On a peur pour lui parce qu’il se fait du mal à lui même : il a failli se
noyer, failli se brûler, il a des troubles de l’équilibre, il marche mal. On
pourrait presque dire puisque cela date depuis la naissance qu’il est « polyhandicapé ».
Il n’est pas
étonnant que les disciples n’aient rien pu faire, car ces enfants là, ces
enfants avec lesquels il n’y a pas de contact font peur, et quand peur il y a,
la guérison n’est pas possible.
Si les évangélistes
insistent souvent sur la nécessité de la foi pour celui qui demande un miracle,
il est intéressant de noter (en tous les cas dans le parallèle de Matthieu) que
le foi est aussi nécessaire à celui qui provoque la guérison par le nom de
Jésus.
Quant à une crise
de « grand mal », pour en avoir vu, c’est effrayant.
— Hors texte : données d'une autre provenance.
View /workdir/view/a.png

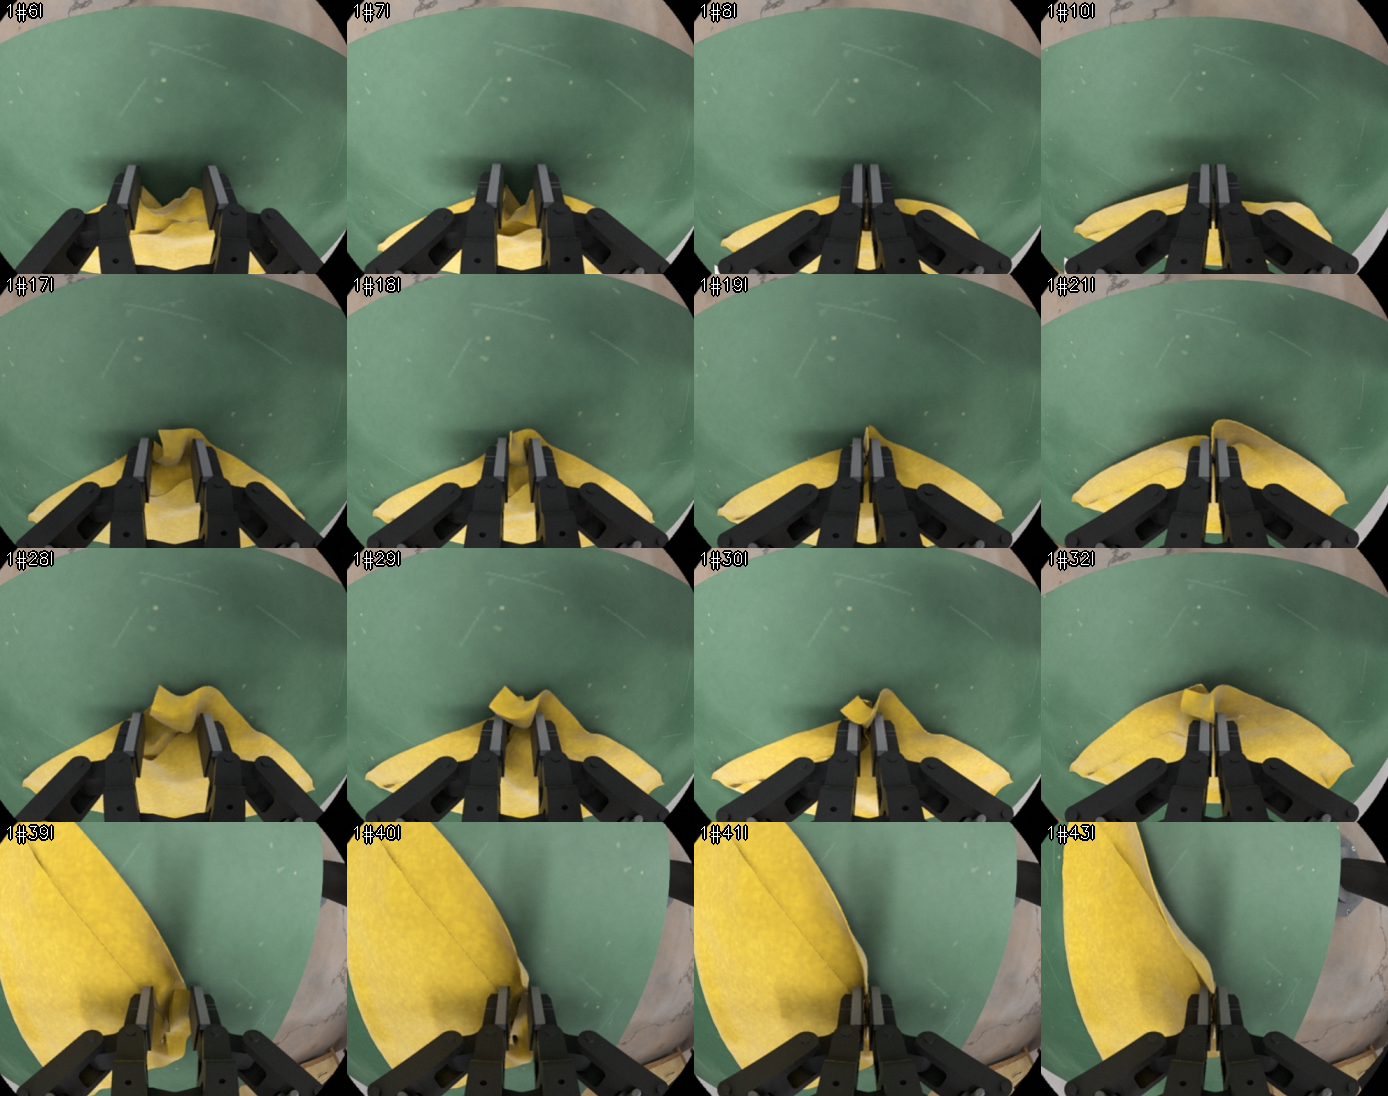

Cela fait peur
pour ceux qui y assistent. Effectivement on peut penser qu’il y a possession
car l’enfant n’est plus là, qu’il tombe, qu’il urine sous lui, tremble. Il est
pris par quelque chose qu’il est presque impossible de stopper, même si parfois
on le peut dès que l’on voit les prémices de la crise. Les mots de Jésus sont
des mots forts : sors de cet enfant… Sous entendu tu es entré en lui, tu
en as fait ta chose, maintenant, moi je lui rends la vie.
La réaction de
l’enfant est étonnante (il tombe au sol et était comme mort) me fait penser à une phrase de Freud concernant
l’homme aux Loups : « J'eus alors la satisfaction de voir s'évanouir ses doutes, lorsque
l'intestin, tel un organe hystériquement affecté, commença à se « mêler à la
conversation pendant notre travail, et eut recouvré en quelques semaines sa
fonction normale si longtemps entravée ». C'est à
dire qu’il y a comme un ultime combat, une ultime résistance dont l’analyste
sort vainqueur par la puissance de la parole.
On pourrait dire que la force du
son de la parole de Jésus qui ordonne (puisqu’on sait que les bruits peuvent
provoquer des crises de grand mal) provoque la dernière crise. L’enfant est
comme mort, on pourrait presque dire que l’enfant « ancien » l’enfant
« malade » reste là, couché sur le sol et que l’enfant
« nouveau », l’enfant « ressuscité » va se lever.
Que l’enfant puisse se lever et marcher est bien pour moi signe de guérison. Je sais à quel point
une crise de grand mal fatigue. La personne doit être aidée pour se lever,
souvent il faut la porter, marcher lui est très difficile.
Cette guérison me
sidère, car il y a lésion du cerveau et réparer cela, c’est pour moi finalement
aussi fort que la résurrection de la fille de Jaïre (Mc5, 21). D’ailleurs la
demande de Jésus « donnez lui à manger » m’a fait poser la question
d’une anorexie qui serait un refus chez cette fille de 12 ans, donc en âge
d’être mariée, de l’avenir qui l’attend.
C’est peut être
pour cela que Jésus reproche le manque de foi, manque de foi des disciples
paralysés par la peur, manque de foi du père qui sait bien qu’il demande
l’impossible
Il est certain que
vu de l’extérieur, cet enfant est pris par quelque chose (ou quelqu’un qui le
manipule et qui lui veut du mal (un peu comme l’homme geradséen qui se blesse
lui même).
Que Jésus dise
« démon sourd et muet sors de cet enfant » montre qu’il s’agit de
débloquer quelque chose. Cela fait un peu penser à ces sources qui ne coulent
plus parce qu’elles sont obstruées par quelque chose.
Jésus a la
puissance de faire cela, de débloquer ce qui est bloqué depuis la naissance
(certainement prématurée), de rétablir une intégrité somatique et pour moi,
cette guérison est naissance.
Alors il est
possible de voir en Celui qui vient d’être reconnu au début du chapitre 9 comme
le « Fils bien aimé » Celui qui donne la vie à cet enfant malade et
qui par sa mort (annoncée dans les versets suivants) donnera une autre vie à
tous ceux qui se reconnaissent enchaînés, pris, abaissés, sans paroles.